Aside from a few hotbeds like Toronto and Calgary, Canada’s housing boom effectively ended in 2008.
Since then, prices have largely kept pace with incomes, consistent with a soft landing.
This note examines the economic impact of the earlier boom, with a view to sizing the possible damping effect in the event of a correction.
After a prolonged period of weakness in the 1990s, home prices rose five percentage points faster than personal income from 2002 to 2007 on average.
The 72 per cent increase in prices over six years lifted household wealth, confidence and borrowing ability, ergo supporting the economy.
Using BMO’s quarterly GDP model, if no boom had occurred and prices simply rose in line with personal income, the economy would have grown 0.22 percentage points slower per year on average.
The supportive impact contrasts with that in the previous decade, when a prolonged period of price stagnation shaved 0.15 percentage points from annual growth in the 1990s.
It’s worth noting that the rapid price gains, relative to income, paled in comparison with the U.S. housing boom from 2001 to 2006, when prices rose seven percentage points faster than income.
Canada’s price boom was smaller than what happened in the U.S., and initially reflected some catch-up after a long period of weakness that left the market undervalued.
Since 2008, prices have climbed half a percentage point faster than income, though not in a straight line.

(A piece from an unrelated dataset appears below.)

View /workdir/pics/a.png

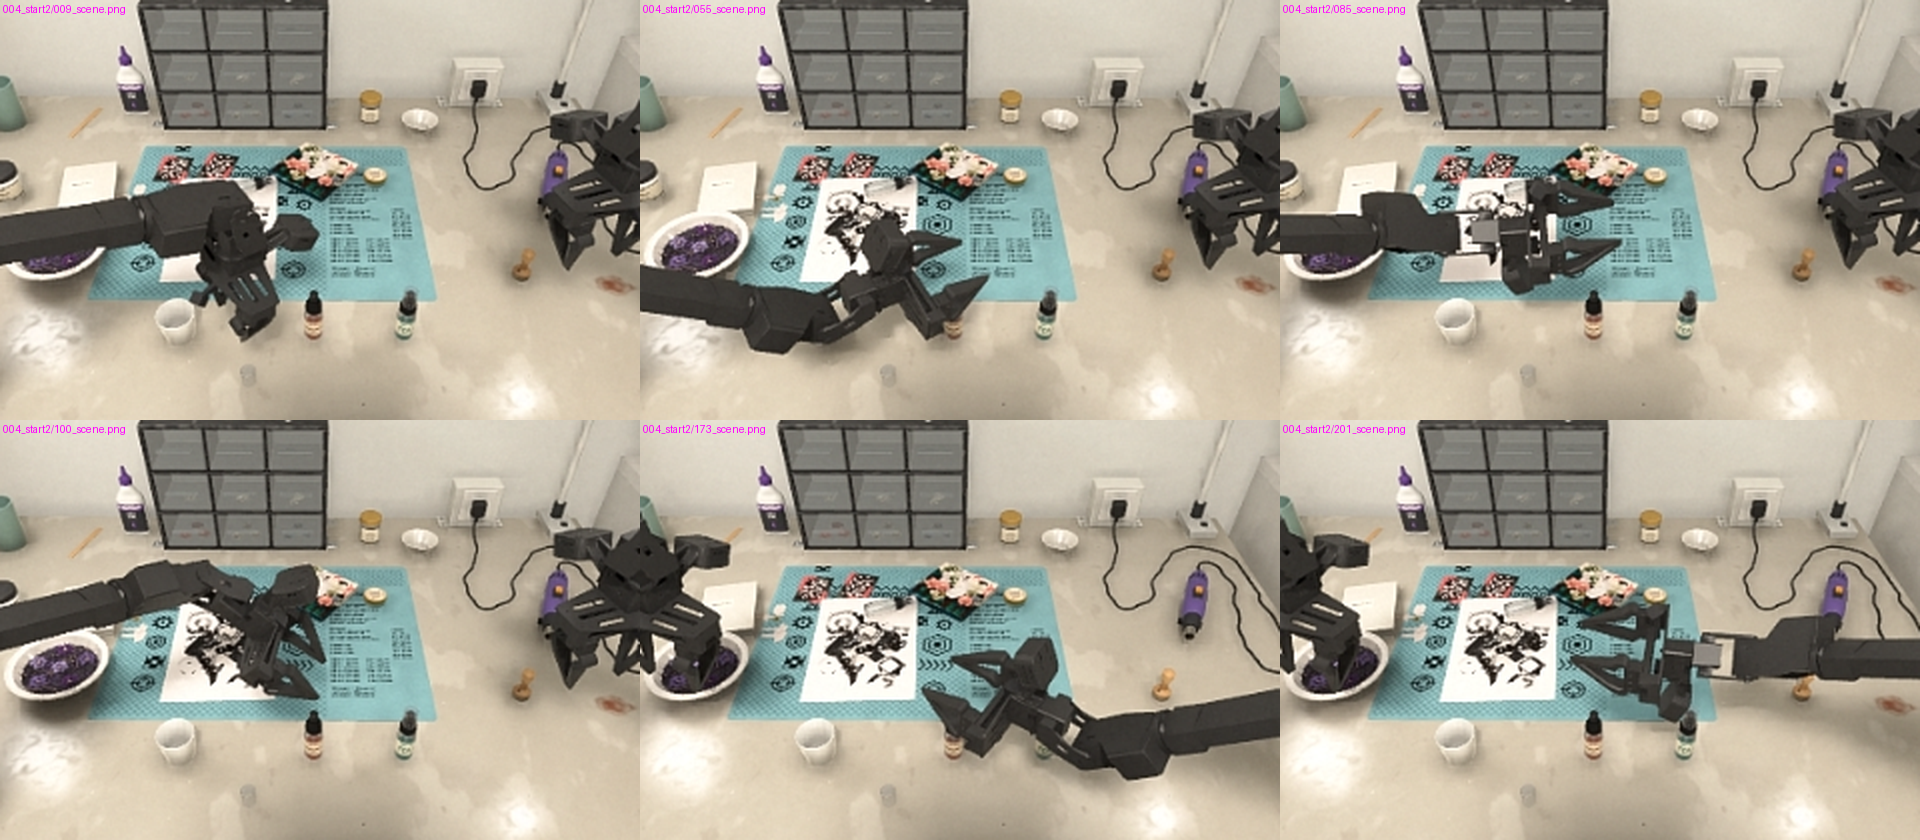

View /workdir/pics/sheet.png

After falling 10 per cent in the 2008 recession and softening after several rounds of tougher mortgage rules, prices tended to rebound in response to lower interest rates and steady demand from immigrants and millenials.
Based on the MLS home price index, prices are currently rising about one percentage point faster than personal income, well short of boom-time conditions.
Besides the stimulative effect of rising home prices on wealth and borrowing capacity, the economy was also supported by rapid increases in home building, again after a lengthy period of weakness.
Residential construction rose 28 per cent from 2002 to 2007, adding 0.34 percentage points to annual GDP growth on average.
The economic boost was similar to that in the U.S. from 2001 to 2005.
However, a key difference is that, while U.S. homebuilding was fairly normal in the decade before its boom, Canadian starts were well below average, suggesting the initial boom in construction was a response to pent-up demand.
Based on the above estimates, the rapid increase in home prices and construction added 0.56 percentage points to annual GDP growth from 2002 to 2007, accounting for one-fifth of total growth.
This suggests a moderate correction could have a meaningful slowing effect.
However, to trigger a recession, prices and construction would need to drop sharply.
Based on our model, a 10 per cent decline in prices and construction reduces annual growth by one percentage point, with the two channels contributing about equally.
Given underlying growth of just over two per cent, prices and construction would need to fall more than 20 per cent to spur a contraction.
Since 1980, the most that national house prices have ever fallen is 10 per cent (using quarterly average data), and only during recessions.
Since the housing market does not appear to be egregiously overpriced, a 20 per cent correction is unlikely under normal economic conditions .
Meantime, with homebuilding largely tracking household formations, a downturn in residential construction also doesn’t appear imminent.
Housing starts averaged 175,000 in the first quarter, in line with demographic needs. Aside from the Toronto and Montreal condo markets, there is little evidence of excessive overbuilding across the country.
The bottom line: Our analysis of the impact of the housing boom suggests a moderate 10 per cent correction in prices and construction would slow economic growth by one percentage point, while a steep 20 per cent plunge could pull the economy into recession.
One caveat is that feedback between falling home prices and elevated household debt could make the economy more sensitive to a correction than our simple model suggests. This speaks to the need for households to manage their debt prudently.
On this note, the recent slowing in household credit growth in line with personal income is welcome. Should home prices rise more slowly than income for a period of time, as we anticipate, the economy’s vulnerability to a housing correction would decline further.
Sal Guatieri is a senior economist with BMO.